The Bear: Why Does Health Care Cost So Much? (Part 1)
The Cancer Care Business Exchange (CBEx) is a high-level, multistakeholder forum focusing on the business implications of the changing complexities in cancer care delivery and payment through conversations between those who have interest, influence, and impact in the field.
Two CBEx advisory board members, John Hennessy, MBA, and Michael Kolodziej, MD, have begun a video discussion series, Breaking Down Health Care, where they are using their expertise to dive into some nuances of the health care system and how it works in the US (Figure).
In this first part of a two-part conversation, they discuss some of the major stakeholders in health care and how these entities both contribute to high costs and can help control those costs for patients.
Below is an excerpt from the video, edited for clarity and brevity.
John Hennessy, MBA: Mike, we’ve covered the basics of the major payers, but all of them are trying to deal with the same problem: the cost of health care in the US. Can you tell us a little bit about the main differences between fee-for-service payment and alternative payment models like accountable or value-based care?
Michael Kolodziej, MD: Sure. We should go back a step and recognize that a lot of what we’ve talked about is how to provide access to health care. And providing access is half of the challenge that we face in health care; the other half is how do we deal with the cost of providing health care? And the idea of migrating from a fee-for-service model to an alternative payment model is to address this issue of cost.
It’s presuming that we've already solved the issue of access, and now we want to find a way to manage cost.

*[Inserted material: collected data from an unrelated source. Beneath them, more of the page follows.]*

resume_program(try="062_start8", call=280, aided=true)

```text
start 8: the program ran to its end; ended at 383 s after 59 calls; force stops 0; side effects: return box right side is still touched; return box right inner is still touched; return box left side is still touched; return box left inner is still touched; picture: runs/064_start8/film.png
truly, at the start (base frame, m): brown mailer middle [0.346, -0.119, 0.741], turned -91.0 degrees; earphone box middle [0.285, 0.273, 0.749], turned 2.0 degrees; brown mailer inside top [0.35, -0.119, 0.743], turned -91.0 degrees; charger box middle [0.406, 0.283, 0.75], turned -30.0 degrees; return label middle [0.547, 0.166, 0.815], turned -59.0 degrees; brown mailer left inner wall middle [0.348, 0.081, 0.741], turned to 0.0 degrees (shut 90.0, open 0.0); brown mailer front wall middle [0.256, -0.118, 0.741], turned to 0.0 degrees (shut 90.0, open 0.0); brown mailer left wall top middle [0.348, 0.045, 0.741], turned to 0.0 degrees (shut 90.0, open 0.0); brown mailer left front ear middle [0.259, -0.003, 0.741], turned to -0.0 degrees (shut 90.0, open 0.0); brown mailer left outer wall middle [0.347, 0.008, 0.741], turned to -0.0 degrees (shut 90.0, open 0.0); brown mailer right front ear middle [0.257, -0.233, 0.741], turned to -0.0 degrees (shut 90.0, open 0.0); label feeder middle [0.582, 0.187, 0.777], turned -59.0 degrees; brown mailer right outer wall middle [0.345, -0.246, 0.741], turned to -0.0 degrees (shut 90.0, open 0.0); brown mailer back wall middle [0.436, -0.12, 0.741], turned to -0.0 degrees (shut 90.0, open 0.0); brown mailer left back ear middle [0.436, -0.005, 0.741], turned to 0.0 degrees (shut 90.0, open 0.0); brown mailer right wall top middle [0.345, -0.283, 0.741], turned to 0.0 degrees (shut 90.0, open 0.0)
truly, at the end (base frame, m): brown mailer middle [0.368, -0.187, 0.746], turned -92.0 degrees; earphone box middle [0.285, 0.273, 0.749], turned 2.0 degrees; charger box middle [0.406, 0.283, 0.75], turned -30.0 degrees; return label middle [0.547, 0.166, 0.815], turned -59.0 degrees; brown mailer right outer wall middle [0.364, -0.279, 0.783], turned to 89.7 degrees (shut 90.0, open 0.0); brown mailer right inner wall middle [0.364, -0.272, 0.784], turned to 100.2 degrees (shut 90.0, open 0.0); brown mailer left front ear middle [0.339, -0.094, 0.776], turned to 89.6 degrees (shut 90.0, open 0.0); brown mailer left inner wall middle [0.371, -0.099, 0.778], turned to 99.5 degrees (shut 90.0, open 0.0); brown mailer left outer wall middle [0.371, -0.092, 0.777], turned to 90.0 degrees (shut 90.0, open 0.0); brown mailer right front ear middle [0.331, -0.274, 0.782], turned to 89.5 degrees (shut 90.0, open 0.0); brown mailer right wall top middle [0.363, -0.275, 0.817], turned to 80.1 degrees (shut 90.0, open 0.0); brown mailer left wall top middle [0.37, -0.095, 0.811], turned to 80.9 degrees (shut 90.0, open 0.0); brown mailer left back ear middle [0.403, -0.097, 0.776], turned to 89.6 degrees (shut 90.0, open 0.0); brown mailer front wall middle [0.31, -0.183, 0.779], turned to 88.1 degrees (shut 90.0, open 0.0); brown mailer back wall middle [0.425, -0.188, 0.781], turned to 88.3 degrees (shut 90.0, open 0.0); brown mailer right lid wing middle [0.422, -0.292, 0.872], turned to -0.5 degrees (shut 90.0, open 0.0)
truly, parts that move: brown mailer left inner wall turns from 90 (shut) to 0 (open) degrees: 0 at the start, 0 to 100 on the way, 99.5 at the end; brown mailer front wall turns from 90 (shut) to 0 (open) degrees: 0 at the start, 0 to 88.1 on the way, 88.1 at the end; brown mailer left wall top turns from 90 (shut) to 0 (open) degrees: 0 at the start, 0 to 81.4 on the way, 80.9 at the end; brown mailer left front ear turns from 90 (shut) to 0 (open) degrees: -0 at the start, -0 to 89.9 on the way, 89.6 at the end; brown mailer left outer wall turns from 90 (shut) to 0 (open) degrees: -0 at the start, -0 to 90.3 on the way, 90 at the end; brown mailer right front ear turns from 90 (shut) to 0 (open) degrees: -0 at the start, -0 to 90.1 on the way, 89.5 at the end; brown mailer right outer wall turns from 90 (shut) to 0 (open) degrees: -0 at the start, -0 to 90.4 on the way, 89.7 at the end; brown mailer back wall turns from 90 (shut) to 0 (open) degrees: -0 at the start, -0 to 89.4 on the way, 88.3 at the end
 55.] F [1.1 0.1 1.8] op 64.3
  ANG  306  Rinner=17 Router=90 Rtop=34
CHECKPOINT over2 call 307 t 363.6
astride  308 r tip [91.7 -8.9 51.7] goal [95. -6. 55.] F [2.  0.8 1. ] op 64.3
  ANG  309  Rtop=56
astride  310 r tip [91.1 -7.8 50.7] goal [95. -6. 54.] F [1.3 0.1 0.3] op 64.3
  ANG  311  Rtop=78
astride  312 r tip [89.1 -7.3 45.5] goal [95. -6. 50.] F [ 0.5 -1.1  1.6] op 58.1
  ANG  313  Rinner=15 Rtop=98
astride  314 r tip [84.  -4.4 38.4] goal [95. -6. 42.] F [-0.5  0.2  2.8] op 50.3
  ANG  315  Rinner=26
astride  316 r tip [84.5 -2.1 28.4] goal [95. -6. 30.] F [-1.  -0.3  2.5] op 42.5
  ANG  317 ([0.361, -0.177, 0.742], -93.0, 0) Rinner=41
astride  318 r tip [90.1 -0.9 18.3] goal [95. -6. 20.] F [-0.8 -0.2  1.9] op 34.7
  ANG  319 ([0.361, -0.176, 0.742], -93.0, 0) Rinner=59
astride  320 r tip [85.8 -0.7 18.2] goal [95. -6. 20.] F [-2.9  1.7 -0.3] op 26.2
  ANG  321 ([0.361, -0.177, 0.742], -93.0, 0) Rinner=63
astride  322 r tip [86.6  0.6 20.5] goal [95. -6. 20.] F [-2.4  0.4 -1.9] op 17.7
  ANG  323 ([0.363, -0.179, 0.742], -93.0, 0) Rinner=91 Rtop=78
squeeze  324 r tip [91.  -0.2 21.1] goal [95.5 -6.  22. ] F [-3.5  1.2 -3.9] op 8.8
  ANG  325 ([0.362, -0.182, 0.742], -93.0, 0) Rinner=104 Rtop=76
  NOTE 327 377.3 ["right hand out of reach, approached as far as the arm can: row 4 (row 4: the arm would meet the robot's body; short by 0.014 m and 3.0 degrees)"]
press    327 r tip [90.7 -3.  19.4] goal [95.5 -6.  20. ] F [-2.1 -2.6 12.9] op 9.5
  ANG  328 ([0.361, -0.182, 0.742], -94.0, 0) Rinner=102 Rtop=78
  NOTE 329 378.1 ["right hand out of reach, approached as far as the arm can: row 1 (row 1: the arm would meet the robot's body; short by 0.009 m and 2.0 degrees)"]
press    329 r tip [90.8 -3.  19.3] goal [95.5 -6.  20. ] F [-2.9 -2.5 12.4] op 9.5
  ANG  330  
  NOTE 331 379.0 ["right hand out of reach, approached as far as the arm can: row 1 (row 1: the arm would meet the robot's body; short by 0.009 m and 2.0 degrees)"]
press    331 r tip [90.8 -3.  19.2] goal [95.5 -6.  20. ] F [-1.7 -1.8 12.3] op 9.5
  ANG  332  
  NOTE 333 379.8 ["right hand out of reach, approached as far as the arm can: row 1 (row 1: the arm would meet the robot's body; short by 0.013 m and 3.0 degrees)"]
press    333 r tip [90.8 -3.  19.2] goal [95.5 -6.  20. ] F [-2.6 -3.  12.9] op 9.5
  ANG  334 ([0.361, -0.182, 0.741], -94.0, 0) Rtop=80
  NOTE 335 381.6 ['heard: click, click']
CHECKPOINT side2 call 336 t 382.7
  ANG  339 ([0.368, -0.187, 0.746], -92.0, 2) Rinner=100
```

And what I’ve tried to do is address four contributors to cost. Now, those four areas are hospitals, the health insurance companies, the pharmaceutical industry, and then doctors themselves.
John, you and I, we go to the same meetings. And when we go to those meetings, there are certain villains that are just traditionally trotted out there for public ridicule. And those primarily are the insurance companies and the hospitals. Often because the pharmaceutical companies have a heavy presence at the meetings that we go to, they get a little bit less of a tarring and feathering. And physicians, of course, are never responsible for any of the cost problems, ever.
So, I thought, in the spirit of fairness, we should talk about all four of them. That’s how this whole issue of alternative payment models is sort of the overarching way that we’re going to try to fix the cost problem. But we need to get a little bit more into the weeds with each of these individual contributors.
Hennessy: You make a really good point that depending on the meeting you go to, there’s always a punching bag somewhere in the room. You just have to figure out what label’s been put on it at a particular point in time.
You mentioned the four groups that’s a lot of ground to cover. You mentioned access too, which I think is interesting. This all assumes you can actually get an appointment with a physician, and you can afford your deductible and co-pays. That you can actually get through the front door. […]
A couple of things I take from our conversation: one, is that we’ve written these buckets of hospitals, health insurers, pharmacy or pharmaceutical manufacturers, and physicians, and some of those are lines are blurring. The other thing I take from the conversation is, there’s an old game theory called the Prisoner’s Dilemma, where theoretically we all cooperate and we can control costs and make this affordable, but each individual party has incentives to sort of maximize their own return. And it seems like we somehow see that behavior amongst these different players.
Dr Kolodziej: Yeah, there’s another one that I like, which is the Tragedy of the Commons. We’ve got this public grass, and everybody has their livestock, and for everything to work out at the end of the day, we have to share that grass. None of these parties really want to share the grass. They all think they’re innocent, but to some extent, greater or lesser, they’re all guilty, and things are going to have to change if we're going to approach the cost problem.